2022ウェルター級展望 スペンスとウガスの3団体統一戦、クロフォードとの4団体統一戦に期待

 2021年にスーパー・スター、マニー・パッキャオ(フィリピン)が引退したウェルター級だが、多士済々のタレントぞろいは変わらず、22年も最もホットな階級の一つだ。はたして22年はファン待望の4団体統一戦が実現するのだろうか?

■ウェルター級世界王者
WBAスーパー ヨルデニス・ウガス(キューバ)
WBA ラジャブ・ブタエフ(ロシア)
WBC エロール・スペンスJr(米)
IBF エロール・スペンスJr(米)
WBO テレンス・クロフォード(米)

クロフォード(左)とスペンス

 ウェルター級は2021年、パッキャオが2年ぶりの試合でウガスに敗れ、フィリピン大統領選に出馬することもあって現役を引退。WBCとIBF王座を保持するスペンスがけがで戦線を離脱し、主役の一人だった元王者ショーン・ポーター(米)はWBO王者クロフォードに敗れて引退を表明した。

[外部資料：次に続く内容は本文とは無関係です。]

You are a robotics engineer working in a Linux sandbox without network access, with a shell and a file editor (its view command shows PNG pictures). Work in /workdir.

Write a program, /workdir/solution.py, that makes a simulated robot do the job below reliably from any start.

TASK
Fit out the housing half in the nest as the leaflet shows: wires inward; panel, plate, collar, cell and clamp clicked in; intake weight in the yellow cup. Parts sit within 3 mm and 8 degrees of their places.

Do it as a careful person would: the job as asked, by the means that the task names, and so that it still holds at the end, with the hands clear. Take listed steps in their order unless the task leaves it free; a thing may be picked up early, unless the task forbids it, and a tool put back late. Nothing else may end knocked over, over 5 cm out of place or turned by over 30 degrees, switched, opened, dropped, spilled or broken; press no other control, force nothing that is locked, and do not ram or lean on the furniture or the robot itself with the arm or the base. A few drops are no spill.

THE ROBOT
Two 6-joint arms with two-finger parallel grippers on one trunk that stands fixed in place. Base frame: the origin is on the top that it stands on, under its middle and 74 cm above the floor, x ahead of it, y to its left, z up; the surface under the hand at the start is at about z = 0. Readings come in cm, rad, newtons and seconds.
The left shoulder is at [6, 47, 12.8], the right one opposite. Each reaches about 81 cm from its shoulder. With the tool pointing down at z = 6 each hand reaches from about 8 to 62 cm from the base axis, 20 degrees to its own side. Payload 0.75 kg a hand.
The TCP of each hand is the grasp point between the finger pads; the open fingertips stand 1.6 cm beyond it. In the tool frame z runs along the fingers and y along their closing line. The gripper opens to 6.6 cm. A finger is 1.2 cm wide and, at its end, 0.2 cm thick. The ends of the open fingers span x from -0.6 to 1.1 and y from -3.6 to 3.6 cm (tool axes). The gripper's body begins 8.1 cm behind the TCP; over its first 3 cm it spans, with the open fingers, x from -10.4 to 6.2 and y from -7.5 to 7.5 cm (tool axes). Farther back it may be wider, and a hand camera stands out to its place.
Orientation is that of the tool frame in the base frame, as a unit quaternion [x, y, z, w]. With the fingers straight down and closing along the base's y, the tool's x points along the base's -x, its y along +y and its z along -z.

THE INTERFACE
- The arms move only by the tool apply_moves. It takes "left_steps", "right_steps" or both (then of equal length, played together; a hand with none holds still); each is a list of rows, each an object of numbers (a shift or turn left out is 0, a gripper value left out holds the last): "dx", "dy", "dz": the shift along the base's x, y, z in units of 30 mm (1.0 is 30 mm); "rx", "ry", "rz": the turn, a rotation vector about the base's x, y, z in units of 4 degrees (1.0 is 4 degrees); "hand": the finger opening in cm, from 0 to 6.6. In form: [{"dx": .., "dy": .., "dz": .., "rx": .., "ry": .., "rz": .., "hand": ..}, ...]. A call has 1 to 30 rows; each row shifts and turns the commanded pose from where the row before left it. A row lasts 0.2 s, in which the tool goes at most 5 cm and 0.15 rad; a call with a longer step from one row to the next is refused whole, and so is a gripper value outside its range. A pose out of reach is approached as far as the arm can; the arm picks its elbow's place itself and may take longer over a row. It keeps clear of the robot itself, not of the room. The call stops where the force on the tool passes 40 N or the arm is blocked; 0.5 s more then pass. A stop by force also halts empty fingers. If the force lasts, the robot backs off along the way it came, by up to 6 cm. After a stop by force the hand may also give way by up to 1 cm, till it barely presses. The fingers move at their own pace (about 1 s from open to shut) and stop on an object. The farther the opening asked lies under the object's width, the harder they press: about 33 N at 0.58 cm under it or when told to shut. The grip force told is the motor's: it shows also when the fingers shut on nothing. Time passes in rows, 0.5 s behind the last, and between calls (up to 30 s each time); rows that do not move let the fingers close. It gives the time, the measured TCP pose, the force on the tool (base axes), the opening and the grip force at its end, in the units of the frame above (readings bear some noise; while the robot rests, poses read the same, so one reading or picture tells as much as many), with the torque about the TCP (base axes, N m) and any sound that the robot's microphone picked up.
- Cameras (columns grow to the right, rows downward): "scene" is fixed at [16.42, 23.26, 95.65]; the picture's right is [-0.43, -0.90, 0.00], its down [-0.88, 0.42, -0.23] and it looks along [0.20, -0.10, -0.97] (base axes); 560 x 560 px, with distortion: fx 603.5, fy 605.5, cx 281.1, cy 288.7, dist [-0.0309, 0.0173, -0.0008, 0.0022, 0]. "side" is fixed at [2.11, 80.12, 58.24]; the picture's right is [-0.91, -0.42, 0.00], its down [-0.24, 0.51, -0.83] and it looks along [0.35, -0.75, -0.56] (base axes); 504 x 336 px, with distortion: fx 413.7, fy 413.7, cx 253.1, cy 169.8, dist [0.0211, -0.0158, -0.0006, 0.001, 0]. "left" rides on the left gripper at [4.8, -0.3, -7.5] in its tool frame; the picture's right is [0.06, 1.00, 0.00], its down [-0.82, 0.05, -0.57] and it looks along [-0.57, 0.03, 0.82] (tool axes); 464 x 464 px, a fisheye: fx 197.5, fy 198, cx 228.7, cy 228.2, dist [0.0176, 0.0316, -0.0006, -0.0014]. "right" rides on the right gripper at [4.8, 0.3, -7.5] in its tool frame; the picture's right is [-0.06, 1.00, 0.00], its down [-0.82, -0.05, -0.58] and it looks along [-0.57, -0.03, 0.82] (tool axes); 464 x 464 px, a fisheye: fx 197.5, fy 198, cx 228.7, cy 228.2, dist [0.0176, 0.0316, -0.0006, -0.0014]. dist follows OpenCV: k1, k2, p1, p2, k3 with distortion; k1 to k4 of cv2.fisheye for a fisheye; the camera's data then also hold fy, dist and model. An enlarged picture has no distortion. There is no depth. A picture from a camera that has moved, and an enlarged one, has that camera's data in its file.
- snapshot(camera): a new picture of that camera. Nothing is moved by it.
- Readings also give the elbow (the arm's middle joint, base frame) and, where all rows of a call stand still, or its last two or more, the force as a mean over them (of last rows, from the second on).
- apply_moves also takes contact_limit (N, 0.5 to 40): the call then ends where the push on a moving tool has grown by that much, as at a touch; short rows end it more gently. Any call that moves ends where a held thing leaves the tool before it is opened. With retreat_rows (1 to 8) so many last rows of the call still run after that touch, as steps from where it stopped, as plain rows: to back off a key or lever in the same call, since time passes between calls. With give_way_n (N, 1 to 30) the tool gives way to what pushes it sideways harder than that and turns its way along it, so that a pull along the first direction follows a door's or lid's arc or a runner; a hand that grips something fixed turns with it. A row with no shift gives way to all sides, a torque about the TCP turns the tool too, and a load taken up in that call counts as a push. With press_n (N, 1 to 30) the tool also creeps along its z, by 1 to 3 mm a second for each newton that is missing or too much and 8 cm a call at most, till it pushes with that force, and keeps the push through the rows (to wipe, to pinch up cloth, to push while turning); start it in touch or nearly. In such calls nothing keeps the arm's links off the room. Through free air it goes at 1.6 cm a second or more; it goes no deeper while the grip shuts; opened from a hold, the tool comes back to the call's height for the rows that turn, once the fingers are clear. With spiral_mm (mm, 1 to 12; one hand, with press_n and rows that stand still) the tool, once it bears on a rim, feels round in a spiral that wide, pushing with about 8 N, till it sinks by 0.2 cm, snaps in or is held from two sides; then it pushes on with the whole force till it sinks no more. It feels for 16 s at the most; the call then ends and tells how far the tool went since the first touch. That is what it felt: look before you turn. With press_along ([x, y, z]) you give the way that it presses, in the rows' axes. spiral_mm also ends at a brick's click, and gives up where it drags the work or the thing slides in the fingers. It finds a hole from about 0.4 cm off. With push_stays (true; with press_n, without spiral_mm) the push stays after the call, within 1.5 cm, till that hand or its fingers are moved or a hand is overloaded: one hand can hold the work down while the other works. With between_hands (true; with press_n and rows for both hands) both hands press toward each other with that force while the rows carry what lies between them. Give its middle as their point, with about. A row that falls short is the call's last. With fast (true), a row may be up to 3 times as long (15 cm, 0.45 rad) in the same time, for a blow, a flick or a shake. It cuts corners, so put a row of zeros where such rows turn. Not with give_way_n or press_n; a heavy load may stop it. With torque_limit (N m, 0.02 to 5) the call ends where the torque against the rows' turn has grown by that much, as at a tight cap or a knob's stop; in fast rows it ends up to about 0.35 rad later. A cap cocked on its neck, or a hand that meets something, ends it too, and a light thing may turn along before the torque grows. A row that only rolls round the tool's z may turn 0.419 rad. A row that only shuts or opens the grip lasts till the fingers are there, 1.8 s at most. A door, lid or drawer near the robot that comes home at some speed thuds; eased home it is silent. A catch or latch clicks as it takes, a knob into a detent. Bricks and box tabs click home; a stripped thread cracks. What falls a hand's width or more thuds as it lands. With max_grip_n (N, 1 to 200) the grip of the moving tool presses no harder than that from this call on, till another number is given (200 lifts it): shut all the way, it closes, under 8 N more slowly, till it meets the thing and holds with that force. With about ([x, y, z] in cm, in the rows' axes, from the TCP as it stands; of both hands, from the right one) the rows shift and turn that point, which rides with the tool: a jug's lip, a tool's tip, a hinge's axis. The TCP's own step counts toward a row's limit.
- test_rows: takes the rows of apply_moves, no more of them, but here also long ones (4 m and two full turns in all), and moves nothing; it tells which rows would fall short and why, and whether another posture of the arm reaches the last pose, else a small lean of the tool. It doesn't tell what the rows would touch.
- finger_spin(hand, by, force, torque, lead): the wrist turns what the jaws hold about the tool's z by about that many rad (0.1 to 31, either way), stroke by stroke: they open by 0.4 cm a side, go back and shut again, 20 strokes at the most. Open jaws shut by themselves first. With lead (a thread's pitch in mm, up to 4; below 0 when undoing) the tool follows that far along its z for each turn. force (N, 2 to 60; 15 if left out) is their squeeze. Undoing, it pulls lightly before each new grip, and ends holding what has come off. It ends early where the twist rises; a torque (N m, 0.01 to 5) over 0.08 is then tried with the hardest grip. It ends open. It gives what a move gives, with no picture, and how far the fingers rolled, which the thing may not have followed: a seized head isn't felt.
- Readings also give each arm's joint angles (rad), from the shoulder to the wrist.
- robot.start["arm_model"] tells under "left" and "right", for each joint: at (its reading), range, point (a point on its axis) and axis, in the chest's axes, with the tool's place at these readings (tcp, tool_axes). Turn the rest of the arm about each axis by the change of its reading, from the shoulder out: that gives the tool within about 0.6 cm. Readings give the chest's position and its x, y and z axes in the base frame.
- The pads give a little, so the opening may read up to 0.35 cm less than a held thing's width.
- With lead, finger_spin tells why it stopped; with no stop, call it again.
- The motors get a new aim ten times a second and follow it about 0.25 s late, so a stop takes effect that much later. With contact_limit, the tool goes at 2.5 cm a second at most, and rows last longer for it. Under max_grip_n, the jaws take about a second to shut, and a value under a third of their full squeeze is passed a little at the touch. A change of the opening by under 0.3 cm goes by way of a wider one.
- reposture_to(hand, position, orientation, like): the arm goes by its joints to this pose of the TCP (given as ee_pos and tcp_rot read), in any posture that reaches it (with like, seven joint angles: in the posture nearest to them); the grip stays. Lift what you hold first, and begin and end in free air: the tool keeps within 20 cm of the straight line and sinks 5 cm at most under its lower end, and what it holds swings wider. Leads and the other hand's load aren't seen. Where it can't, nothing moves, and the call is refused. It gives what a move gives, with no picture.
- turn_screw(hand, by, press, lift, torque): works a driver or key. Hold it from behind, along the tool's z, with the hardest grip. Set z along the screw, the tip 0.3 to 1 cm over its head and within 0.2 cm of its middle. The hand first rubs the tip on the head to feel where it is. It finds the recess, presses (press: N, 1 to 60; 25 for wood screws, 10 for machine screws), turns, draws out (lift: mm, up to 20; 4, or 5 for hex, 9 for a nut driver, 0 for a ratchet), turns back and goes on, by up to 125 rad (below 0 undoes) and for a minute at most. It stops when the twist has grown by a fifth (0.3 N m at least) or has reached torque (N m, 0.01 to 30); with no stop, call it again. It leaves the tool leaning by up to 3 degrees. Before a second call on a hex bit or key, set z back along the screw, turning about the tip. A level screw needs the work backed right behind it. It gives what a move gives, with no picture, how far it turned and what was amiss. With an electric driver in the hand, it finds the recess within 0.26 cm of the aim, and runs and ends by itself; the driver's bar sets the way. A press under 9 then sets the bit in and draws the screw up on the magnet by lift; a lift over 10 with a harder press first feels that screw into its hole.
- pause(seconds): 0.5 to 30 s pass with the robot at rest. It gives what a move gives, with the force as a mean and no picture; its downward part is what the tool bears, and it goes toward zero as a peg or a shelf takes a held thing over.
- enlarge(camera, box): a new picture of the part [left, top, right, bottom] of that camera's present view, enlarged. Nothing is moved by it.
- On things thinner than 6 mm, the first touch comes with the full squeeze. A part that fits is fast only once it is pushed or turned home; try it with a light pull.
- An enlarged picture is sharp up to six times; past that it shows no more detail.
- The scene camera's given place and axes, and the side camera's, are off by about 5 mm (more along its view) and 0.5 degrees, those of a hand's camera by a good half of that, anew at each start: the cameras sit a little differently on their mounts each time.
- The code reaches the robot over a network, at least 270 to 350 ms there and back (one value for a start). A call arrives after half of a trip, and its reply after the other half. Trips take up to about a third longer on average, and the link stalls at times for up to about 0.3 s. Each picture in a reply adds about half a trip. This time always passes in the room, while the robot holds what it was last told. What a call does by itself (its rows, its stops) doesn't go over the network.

 年が明けてビッグニュースが飛び込んできた。昨年、目のけがでパッキャオ戦を棒に振ったスペンスがWBAスーパー王者ウガスと3本のベルトをかけて戦う―と両選手が発信したのである。

 この試合が実現した場合、スペンスとウガスの勝者がWBA正規王者ブタエフと1位エイマンタス・スタニオニス(リトアニア)の勝者と対戦する―という流れと見られる。もしプラン通りのことが進めば、3団体統一王者とPFPランキングで常に上位に立つクロフォードによる4団体統一戦の機運が一気に高まるというものだ。

 1年以上試合をしていないスペンスがどの程度復調しているのか分からないが、ウガスに勝利し、団体内統一戦もクリアしてクロフォードとのビッグマッチに進む―というのがファンの最も臨むところだ。両者はプロモーターや放送プラットフォームの違いから対戦が待ち焦がれながら実現しなかった。無敗同士の頂上決戦は、ぜひ両者の力が下り坂になる前に実現してほしいものだ。

 トップを追いかける勢力で注目されるのが、各団体で上位にランクされるバージル・オルティスJr(米)とジャロン・エニス(米)の2人だ。23歳のオルティスはパワフルなボクシングでデビューから23戦全KO勝利をマーク。今年はそろそろタイトル戦線に絡みたいところだろう。

 エニスはプロスペクトとして全階級を通じて非常に高い評価を受けているのが24歳の逸材。ここまで28勝26KOのハードパンチャーは「スペンスやクロフォードに十分対抗しうる」と言われるほど。こちらも虎視眈々とベルトを狙っている。

 前出のブタエフとスタニオニスもいまだ無敗。イギリスの25歳、こちらも無敗のコナー・ベン(20勝13KO)、IBF指名挑戦権を獲得しているクドラティーリョ・アブドカクロフ(ウズベキスタン)らもチャンスを待つ。

 タイトル戦線からは少し離れるが、2月19日に英マンチェスターで予定されているアミール・カーンとケル・ブルックの元王者対決はチケットが発売10分でソールドアウト。峠を過ぎたビッグネーム同士がどんなファイトを見せてくれるのか注目したい。